Ce n’est pas un raz de marée mais la progression reste fulgurante. Fort de plusieurs dizaines de victoires au second tour des élections municipales, le Rassemblement national (RN) s’est félicité d’une « percée historique », bien que le parti à la flamme n’ait pas réussi à briser le « plafond de verre » de grandes villes comme Toulon, Nîmes ou encore Marseille.
Interrogée hier soir, l’ancienne présidente du parti, Marine Le Pen, a d’ailleurs assuré avoir passé « une très bonne soirée ». Effacés, les semi-échecs à répétition aux municipales. Cette fois-ci, elle a pu se targuer, devant la caméra de France 2, d’une « foison de petites villes et de villes moyennes gagnées par le Rassemblement national ».
55 communes RN de plus de 3.500 habitants
La semaine dernière, la formation d’extrême droite avait doublé son nombre de maires dès le premier tour. Une stratégie efficace puisque 24 communes avaient été glanées du premier coup – dont une dizaine de sortants réélus à l’instar de Louis Aliot à Perpignan.
Au final, le RN « multiplie par six ou par sept » son contingent d’édiles. Selon les résultats publiés par le ministère de l’Intérieur après dépouillement complet (hors Polynésie), les listes du RN et alliés ciottistes ont remporté 55 communes de plus de 3.500 habitants, dont 38 au second tour, après 17 au premier.
Les listes RN ont, en outre, fait élire 3.006 conseillers municipaux, premier et second tours confondus, soit près du double du précédent record de 1.544 élus atteint lors des élections municipales de 2014.
Des « conquêtes » un peu partout, du nord au sud
Parmi les principales prises de la soirée, ses candidats l’emportent notamment à Carcassonne (préfecture de l’Aude) et Castres (sous-préfecture du Tarn). Et les conquêtes sont également nombreuses dans sa zone de force de l’arc méditerranéen, d’Agde (Hérault) à Menton (Alpes-Maritimes) en passant par La Seyne-sur-Mer (Var).
Idem en remontant le Rhône, de Tarascon (Bouches-du-Rhône) à Bagnols-sur-Cèze (Gard), jusqu’à Orange (Vaucluse) où le RN renverse son ex-allié Jacques Bompard – cofondateur du Front national, exclu il y a vingt ans. Forte charge symbolique aussi à Carpentras, où le parti a longtemps été associé, à tort, à la profanation du cimetière juif en 1990.

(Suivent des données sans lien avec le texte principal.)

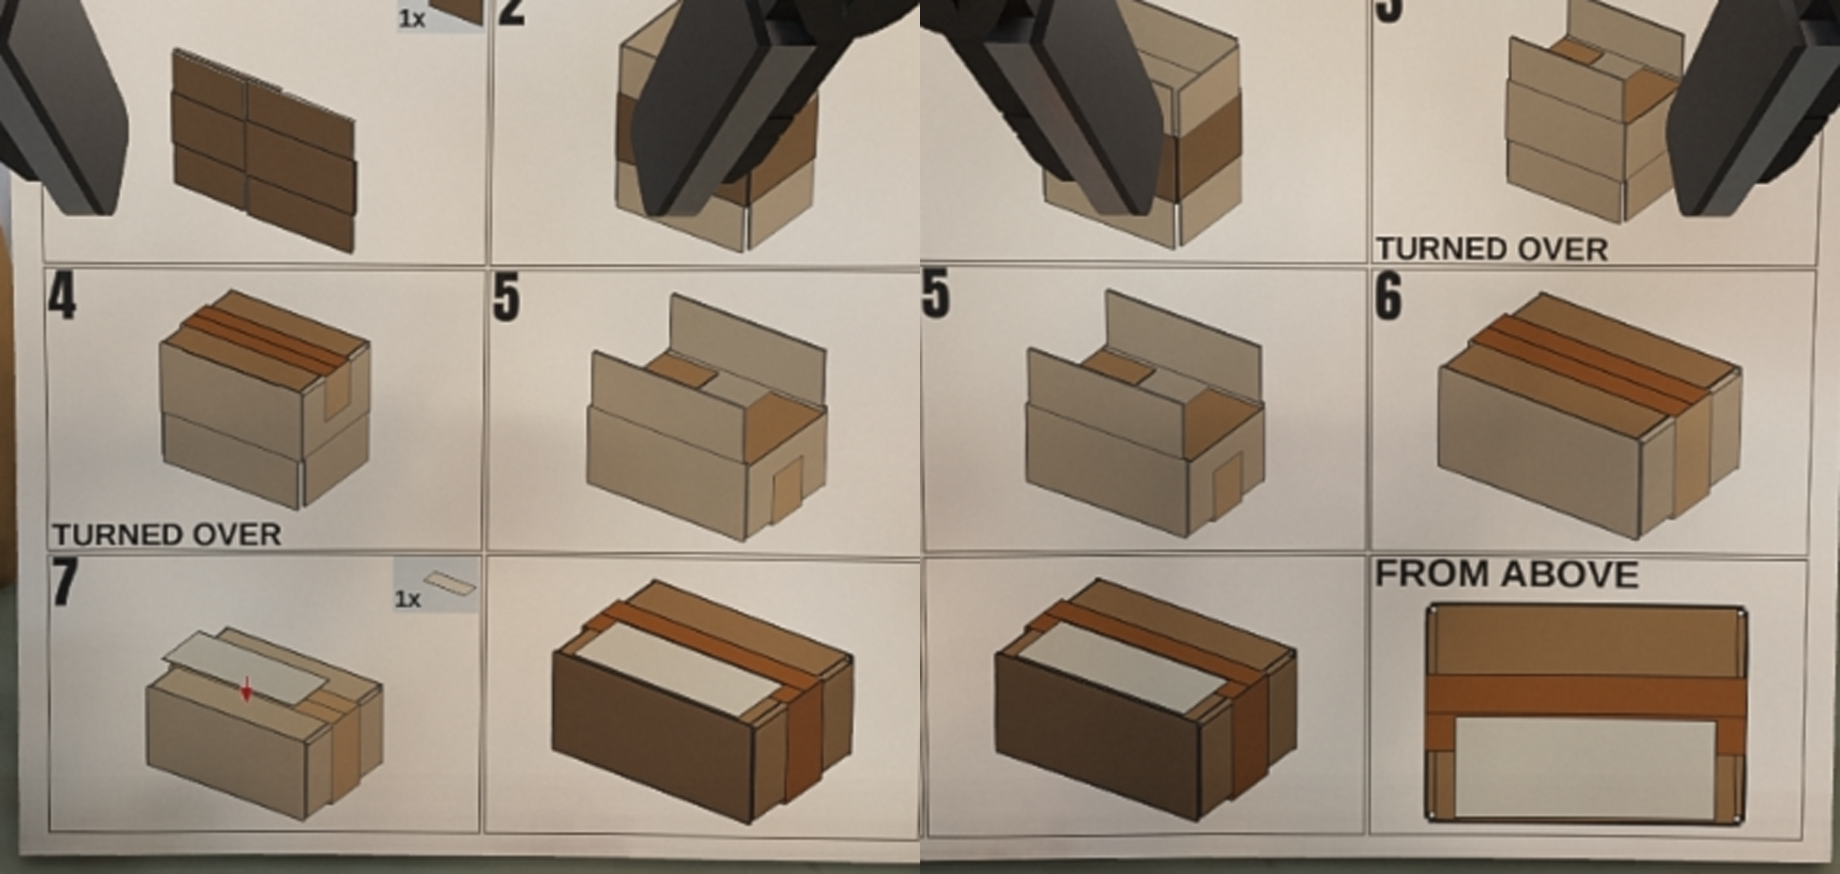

A l’autre bout de l’Hexagone, le mouvement enregistre aussi une série de succès dans le bassin minier du Pas-de-Calais, en particulier dans le bastion socialiste de Liévin. Et d’autres villes ont été gagnées en Lorraine (Amnéville et Saint-Avold en Moselle, Val-de-Briey en Meurthe-et-Moselle), mais aussi dans le Loiret (Montargis, Amilly) et dans la Sarthe (La Flèche).
Pas encore prêt pour les grandes villes
Au bout du compte, « le Rassemblement national et ses candidats réalisent la plus grande percée de toute son histoire », a résumé Jordan Bardella dans une courte allocution, hier soir, depuis le siège parisien du parti. « Jamais le RN et ses alliés n’ont compté autant d’élus sur le territoire français », a-t-il insisté, incluant les gains de l’UDR d’Eric Ciotti victorieux à Nice.
Mais le parti d’extrême droite a tout de même essuyé quelques déconvenues dans les grandes villes. A Toulon notamment, malgré une large avance de la candidate RN, Laure Lavalette, au premier tour, et dans une moindre mesure à Nîmes, où le RN, Julien Sanchez, était lui aussi arrivé premier d’une courte tête, le 15 mars. Tout comme à Marseille, où le candidat d’extrême droite, Franck Allisio, avait presque fait jeu égal avec le sortant socialiste, Benoît Payan, finalement largement réélu.